There is a conflict between van Helmont's data on willow tree growth and the data on essential nutrients listed in Table 36.1. According to the table, nutrients other than C, H, and O should make up about 4 percent of a willow tree's mass. Most or all of these nutrients should come from soil. But van Helmont claimed that the soil in his experiment lost just 60 g, while the tree gained 74,000 g.
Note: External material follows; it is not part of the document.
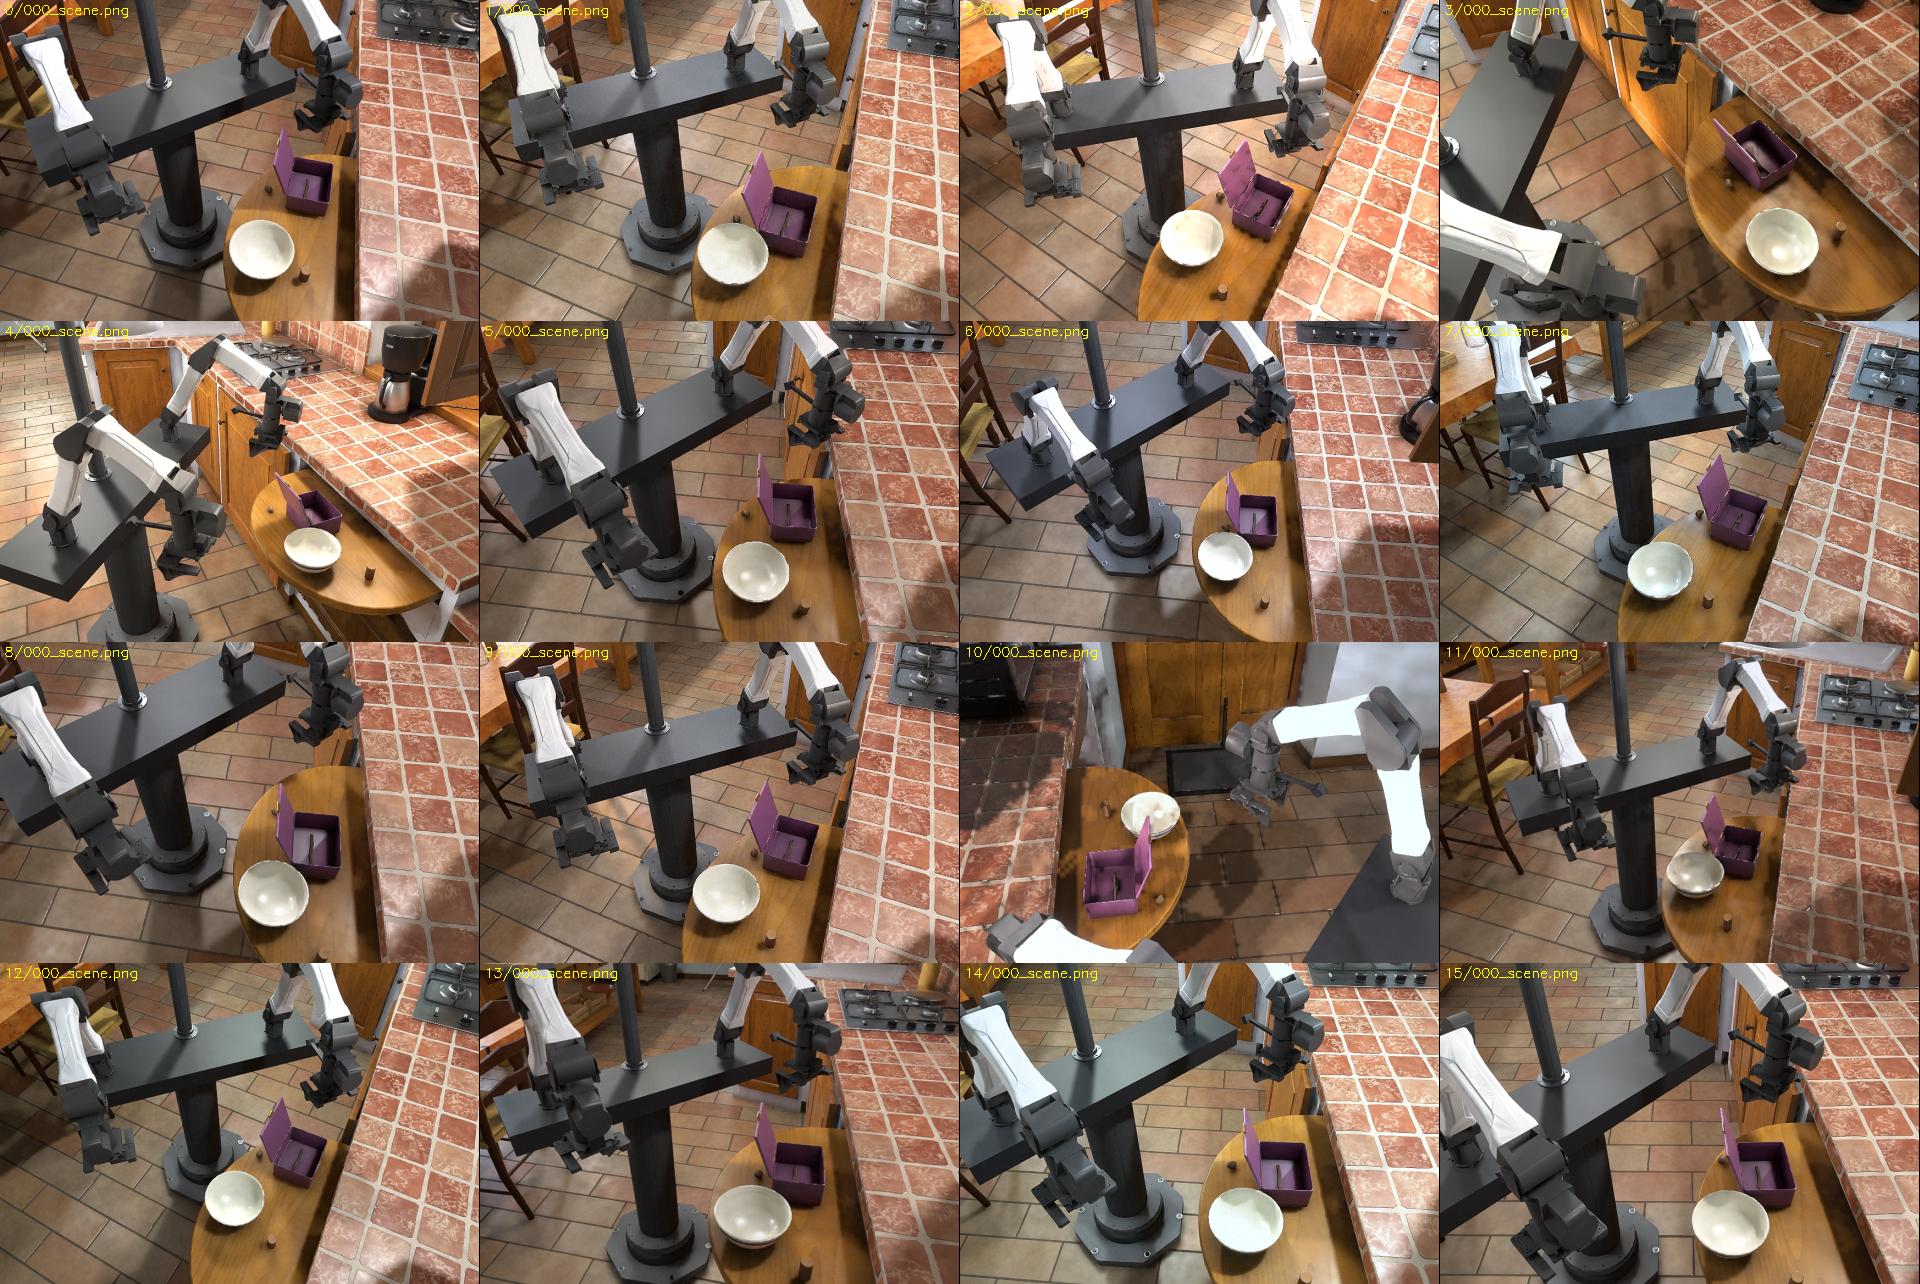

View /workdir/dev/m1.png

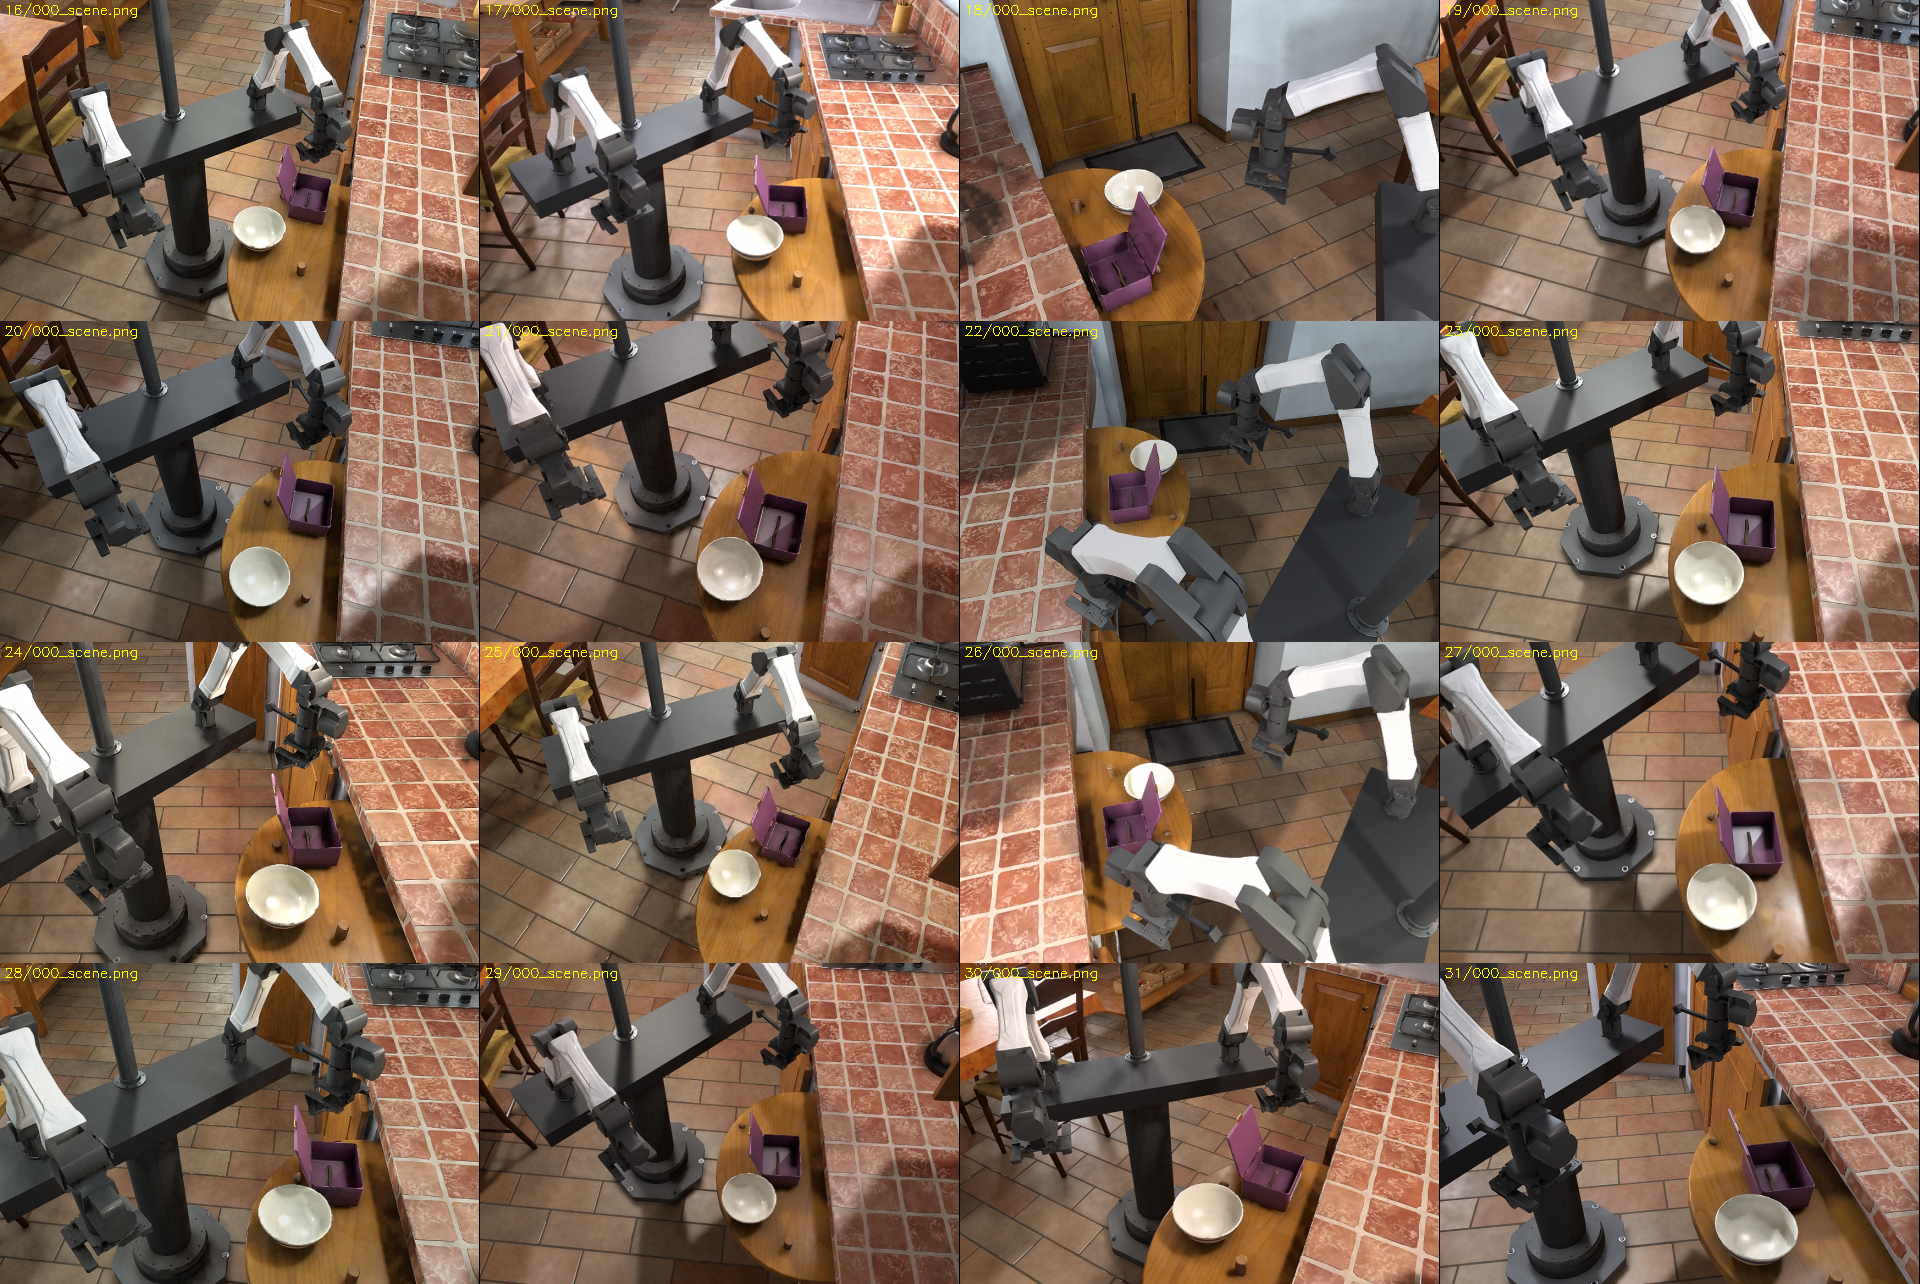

Calculate the percentage of the added mass accounted for by soil, and compare it to the predicted 4 percent. State at least one hypothesis to explain the conflict between expected and observed results. How would you test this hypothesis?

Textbook Question

Design an experiment, using radioactive carbon and the heavy isotope of nitrogen (15N2), that would test whether the Rhizobia–pea plant interaction is mutualistic.

Textbook Question

The carnivorous plant Nepenthes bicalcarata ('fanged pitcher plant') has a unique relationship with a species of ant—Camponotus schmitzi ('diving ant'). The diving ants are not digested by the pitcher plants, but instead live on the plants and consume nectar. Diving ants also dive into the digestive juices in the pitcher, swim to the bottom, and capture and consume trapped insects, leaving uneaten body parts and ant feces behind. What nutritional impact do the ants have on fanged pitcher plants? Do the pitcher plants derive any nutritional benefit from this relationship? Based only on the information provided here, make a prediction on the effect of diving ants on overall pitcher plant growth.